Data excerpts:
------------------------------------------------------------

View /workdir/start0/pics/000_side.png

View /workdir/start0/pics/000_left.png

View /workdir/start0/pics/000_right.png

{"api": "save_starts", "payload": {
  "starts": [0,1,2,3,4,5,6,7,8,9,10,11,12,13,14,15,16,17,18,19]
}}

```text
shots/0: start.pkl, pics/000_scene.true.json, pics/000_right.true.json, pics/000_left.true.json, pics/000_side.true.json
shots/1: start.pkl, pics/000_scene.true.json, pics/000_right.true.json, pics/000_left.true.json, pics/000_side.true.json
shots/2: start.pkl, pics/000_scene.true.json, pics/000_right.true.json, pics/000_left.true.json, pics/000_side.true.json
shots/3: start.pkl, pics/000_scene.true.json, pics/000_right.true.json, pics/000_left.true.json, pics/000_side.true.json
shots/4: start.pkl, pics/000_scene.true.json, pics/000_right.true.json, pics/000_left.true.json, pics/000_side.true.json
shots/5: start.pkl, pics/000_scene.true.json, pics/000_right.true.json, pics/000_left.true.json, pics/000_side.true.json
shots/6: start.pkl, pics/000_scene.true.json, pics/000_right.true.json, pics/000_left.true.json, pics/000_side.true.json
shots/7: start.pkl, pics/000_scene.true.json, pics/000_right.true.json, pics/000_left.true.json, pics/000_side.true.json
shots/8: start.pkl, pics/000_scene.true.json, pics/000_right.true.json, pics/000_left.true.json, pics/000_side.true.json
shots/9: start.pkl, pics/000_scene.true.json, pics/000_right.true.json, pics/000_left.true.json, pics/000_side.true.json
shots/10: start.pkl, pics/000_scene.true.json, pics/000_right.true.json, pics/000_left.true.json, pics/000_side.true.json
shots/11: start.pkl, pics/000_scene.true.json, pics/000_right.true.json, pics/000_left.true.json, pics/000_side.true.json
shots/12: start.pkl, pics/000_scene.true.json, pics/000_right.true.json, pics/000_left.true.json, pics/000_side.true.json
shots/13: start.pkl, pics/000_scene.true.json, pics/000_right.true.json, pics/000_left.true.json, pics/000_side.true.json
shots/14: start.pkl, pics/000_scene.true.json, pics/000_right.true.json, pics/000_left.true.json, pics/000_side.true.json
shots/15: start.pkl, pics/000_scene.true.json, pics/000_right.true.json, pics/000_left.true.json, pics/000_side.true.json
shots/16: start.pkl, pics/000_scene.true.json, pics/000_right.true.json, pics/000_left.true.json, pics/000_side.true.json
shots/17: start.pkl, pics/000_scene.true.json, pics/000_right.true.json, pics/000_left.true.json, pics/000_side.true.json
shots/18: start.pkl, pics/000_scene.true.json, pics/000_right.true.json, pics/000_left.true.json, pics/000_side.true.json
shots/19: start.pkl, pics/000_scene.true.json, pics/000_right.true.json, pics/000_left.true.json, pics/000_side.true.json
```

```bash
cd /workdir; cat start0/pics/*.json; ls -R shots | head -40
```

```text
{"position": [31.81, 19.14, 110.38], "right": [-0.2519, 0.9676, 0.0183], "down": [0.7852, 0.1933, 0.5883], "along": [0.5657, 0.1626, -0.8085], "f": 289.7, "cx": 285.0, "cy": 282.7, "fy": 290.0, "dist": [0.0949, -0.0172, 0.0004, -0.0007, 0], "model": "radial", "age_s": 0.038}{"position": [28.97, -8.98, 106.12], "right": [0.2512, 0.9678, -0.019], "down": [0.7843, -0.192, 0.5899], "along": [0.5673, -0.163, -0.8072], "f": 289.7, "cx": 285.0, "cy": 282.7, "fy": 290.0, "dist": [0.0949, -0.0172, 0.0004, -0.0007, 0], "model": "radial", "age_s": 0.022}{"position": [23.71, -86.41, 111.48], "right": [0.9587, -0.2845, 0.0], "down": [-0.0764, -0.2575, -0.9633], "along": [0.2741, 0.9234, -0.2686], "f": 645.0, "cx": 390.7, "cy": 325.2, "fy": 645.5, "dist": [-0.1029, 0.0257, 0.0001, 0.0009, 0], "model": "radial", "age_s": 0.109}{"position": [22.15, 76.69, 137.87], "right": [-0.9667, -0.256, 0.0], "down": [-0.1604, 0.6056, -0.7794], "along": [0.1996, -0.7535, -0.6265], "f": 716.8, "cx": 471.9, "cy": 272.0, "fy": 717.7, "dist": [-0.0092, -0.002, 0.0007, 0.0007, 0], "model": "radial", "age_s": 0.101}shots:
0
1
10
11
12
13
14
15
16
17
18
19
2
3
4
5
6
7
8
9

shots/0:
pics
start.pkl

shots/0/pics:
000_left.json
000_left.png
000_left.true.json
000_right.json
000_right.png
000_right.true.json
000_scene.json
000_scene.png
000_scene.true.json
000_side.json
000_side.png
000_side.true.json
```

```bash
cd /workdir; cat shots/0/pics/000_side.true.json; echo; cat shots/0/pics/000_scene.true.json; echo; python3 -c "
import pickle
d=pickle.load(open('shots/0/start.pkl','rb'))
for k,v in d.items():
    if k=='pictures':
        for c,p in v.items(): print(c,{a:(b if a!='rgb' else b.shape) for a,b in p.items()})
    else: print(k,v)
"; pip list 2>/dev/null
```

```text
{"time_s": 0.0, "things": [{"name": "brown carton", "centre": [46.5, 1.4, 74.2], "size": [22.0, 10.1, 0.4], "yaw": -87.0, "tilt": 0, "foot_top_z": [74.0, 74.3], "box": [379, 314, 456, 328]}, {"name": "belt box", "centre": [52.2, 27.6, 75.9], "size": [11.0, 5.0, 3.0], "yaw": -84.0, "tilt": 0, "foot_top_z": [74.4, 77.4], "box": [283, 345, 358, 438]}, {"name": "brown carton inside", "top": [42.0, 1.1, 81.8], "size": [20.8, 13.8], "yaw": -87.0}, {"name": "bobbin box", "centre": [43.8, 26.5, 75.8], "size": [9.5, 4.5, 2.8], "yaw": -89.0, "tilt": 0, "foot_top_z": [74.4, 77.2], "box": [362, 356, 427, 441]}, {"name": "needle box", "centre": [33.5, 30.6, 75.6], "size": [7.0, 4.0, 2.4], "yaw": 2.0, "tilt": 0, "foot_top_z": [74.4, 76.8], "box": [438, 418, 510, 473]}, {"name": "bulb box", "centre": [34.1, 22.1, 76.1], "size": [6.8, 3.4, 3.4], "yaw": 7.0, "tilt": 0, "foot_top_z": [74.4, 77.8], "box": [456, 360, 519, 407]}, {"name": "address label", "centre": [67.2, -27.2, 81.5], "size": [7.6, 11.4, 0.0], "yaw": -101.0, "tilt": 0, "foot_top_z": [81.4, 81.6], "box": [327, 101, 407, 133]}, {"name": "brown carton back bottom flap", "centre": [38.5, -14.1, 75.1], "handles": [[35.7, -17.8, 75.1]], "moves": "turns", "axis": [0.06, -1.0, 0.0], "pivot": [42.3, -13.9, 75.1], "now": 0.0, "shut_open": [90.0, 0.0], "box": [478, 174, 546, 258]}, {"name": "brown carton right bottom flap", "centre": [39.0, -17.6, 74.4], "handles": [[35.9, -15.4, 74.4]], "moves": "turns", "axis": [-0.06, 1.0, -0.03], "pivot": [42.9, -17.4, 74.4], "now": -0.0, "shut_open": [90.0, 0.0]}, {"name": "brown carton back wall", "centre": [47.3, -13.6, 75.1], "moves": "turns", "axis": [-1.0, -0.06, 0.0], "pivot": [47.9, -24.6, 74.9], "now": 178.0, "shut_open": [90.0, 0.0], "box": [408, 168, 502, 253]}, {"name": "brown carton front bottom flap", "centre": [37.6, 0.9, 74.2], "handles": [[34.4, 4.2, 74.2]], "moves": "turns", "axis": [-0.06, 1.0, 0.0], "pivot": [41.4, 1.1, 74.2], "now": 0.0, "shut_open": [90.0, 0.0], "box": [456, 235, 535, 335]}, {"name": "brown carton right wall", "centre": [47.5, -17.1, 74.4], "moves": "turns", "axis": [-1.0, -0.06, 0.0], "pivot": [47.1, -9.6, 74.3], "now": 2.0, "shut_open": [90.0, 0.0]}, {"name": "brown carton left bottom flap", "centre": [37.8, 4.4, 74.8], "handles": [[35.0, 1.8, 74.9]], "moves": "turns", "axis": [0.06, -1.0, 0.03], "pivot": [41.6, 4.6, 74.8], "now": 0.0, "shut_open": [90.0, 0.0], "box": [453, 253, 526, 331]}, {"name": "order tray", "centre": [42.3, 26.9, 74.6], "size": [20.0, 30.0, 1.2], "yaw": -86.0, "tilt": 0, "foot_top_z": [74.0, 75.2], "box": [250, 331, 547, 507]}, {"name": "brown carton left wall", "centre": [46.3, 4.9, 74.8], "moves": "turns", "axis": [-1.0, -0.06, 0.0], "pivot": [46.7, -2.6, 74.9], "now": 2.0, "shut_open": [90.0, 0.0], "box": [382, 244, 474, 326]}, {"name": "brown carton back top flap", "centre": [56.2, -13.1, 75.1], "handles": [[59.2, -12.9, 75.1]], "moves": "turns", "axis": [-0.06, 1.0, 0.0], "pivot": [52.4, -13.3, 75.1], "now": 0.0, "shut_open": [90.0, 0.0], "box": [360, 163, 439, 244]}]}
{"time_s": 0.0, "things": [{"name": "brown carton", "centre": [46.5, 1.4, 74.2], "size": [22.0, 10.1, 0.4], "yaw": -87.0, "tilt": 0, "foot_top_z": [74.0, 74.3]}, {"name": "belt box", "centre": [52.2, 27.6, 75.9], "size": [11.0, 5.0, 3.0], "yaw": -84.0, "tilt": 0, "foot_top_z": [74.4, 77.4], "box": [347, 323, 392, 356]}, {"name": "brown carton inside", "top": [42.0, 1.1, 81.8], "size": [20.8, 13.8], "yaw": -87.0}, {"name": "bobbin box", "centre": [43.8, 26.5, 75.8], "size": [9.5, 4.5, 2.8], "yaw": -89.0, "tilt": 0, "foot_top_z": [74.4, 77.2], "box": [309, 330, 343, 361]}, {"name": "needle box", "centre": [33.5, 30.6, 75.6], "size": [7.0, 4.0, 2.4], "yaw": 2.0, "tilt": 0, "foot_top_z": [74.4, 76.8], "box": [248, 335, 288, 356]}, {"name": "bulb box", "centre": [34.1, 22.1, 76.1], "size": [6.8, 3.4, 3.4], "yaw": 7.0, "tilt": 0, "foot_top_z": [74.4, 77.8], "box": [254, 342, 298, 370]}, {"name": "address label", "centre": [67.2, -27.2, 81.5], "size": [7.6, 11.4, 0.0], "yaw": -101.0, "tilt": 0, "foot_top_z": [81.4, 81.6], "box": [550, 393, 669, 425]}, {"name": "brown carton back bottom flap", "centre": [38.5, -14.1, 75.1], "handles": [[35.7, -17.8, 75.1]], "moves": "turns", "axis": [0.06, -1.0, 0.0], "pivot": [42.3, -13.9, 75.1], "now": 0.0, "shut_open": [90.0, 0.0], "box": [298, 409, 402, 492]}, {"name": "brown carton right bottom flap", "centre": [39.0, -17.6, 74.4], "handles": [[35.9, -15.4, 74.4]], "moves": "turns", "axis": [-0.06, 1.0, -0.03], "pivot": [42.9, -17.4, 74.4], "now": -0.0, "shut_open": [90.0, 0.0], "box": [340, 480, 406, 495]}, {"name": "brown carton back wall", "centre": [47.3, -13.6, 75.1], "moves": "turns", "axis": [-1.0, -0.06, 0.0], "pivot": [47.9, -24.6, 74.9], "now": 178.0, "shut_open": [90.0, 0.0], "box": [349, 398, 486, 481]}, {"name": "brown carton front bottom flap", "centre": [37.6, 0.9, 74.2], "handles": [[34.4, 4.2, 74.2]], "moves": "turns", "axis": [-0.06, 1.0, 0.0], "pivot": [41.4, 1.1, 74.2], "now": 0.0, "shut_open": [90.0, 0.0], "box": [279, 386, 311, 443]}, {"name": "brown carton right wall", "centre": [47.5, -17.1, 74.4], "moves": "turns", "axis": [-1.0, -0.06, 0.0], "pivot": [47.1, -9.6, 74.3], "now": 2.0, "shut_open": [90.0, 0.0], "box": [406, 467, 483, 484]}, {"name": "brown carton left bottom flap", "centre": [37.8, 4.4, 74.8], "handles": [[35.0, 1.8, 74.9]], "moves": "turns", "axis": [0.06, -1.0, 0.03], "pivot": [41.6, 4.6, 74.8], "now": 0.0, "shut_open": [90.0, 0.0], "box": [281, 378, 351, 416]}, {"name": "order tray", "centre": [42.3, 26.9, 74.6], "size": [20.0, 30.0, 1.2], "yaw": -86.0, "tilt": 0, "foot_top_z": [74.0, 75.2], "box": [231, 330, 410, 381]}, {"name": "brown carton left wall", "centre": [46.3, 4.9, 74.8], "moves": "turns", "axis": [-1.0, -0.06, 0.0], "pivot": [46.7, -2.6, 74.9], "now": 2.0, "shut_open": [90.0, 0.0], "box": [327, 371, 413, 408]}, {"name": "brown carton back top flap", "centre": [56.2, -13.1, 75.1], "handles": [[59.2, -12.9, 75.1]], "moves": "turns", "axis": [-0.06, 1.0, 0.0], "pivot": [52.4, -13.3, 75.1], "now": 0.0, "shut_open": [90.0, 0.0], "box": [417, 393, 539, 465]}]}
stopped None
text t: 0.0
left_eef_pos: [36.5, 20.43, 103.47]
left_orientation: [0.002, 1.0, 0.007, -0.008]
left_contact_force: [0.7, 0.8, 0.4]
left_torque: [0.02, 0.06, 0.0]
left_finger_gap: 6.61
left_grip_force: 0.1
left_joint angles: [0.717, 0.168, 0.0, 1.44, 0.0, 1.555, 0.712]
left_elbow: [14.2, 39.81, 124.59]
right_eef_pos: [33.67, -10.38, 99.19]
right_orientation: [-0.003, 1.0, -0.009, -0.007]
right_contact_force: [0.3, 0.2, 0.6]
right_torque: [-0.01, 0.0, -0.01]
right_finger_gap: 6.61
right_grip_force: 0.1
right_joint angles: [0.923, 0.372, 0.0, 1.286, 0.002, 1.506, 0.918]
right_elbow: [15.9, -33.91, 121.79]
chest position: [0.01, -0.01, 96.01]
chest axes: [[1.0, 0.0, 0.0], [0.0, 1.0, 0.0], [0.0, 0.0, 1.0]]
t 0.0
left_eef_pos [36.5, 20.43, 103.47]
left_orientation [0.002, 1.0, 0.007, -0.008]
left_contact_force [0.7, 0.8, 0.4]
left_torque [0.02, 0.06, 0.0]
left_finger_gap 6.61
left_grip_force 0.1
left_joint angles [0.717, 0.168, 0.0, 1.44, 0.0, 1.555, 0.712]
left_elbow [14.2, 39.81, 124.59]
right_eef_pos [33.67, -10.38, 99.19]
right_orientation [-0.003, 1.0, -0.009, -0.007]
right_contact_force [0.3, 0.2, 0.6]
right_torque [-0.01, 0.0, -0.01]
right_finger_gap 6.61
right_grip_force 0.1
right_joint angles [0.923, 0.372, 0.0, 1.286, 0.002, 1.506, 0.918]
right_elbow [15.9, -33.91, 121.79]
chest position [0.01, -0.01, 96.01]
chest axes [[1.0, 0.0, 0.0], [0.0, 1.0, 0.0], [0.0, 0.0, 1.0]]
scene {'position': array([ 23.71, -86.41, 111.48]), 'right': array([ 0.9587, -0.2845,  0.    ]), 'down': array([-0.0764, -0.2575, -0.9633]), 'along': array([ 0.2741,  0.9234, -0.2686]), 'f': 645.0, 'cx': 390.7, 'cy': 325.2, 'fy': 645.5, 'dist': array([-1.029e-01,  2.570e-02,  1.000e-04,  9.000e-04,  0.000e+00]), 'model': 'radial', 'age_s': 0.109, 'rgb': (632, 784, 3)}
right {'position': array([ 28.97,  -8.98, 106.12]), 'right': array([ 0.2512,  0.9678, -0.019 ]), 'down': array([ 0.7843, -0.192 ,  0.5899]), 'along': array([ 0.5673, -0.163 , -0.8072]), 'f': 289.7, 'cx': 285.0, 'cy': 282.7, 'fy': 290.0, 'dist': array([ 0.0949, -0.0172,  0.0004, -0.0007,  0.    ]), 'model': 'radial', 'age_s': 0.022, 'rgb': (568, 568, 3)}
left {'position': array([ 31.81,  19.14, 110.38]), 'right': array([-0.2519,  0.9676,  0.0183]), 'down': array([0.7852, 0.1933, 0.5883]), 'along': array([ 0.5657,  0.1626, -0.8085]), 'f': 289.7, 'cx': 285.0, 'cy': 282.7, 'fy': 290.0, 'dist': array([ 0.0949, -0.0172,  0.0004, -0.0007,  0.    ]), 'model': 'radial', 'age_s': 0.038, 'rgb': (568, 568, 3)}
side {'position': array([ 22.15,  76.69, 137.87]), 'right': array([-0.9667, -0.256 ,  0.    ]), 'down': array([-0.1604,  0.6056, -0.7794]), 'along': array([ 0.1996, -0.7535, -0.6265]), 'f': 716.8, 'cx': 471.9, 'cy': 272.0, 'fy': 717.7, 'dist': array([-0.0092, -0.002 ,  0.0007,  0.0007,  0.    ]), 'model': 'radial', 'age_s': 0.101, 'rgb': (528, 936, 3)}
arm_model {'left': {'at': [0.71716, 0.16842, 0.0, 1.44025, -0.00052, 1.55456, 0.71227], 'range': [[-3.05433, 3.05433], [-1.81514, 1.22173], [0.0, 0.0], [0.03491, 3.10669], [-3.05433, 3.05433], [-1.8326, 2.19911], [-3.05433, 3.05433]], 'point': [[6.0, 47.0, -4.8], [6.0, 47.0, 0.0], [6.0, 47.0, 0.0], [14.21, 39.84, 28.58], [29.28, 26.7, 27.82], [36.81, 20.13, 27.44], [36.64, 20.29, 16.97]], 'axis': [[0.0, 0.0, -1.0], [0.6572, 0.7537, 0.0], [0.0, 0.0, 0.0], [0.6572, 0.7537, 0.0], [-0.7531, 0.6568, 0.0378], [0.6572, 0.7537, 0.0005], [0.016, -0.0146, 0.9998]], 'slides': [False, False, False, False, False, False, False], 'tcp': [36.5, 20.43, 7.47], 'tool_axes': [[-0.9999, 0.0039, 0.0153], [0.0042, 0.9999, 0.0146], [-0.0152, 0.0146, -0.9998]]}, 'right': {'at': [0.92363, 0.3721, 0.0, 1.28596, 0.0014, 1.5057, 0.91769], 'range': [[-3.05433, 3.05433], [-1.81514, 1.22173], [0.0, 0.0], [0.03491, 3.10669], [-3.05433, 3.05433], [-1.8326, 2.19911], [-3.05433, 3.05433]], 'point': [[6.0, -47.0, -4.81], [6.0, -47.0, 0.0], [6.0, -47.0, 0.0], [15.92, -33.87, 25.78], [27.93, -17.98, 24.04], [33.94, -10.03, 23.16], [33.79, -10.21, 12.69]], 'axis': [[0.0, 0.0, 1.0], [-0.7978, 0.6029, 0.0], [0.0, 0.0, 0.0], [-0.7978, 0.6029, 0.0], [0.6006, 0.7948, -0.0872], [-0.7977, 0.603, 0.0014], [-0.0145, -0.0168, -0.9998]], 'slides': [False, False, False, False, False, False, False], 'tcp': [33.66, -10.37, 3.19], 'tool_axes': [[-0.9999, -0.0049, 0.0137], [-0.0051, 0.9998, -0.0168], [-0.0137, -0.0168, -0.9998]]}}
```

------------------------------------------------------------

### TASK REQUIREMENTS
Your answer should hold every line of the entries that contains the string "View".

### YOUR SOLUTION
View /workdir/start0/pics/000_side.png
View /workdir/start0/pics/000_left.png
View /workdir/start0/pics/000_right.png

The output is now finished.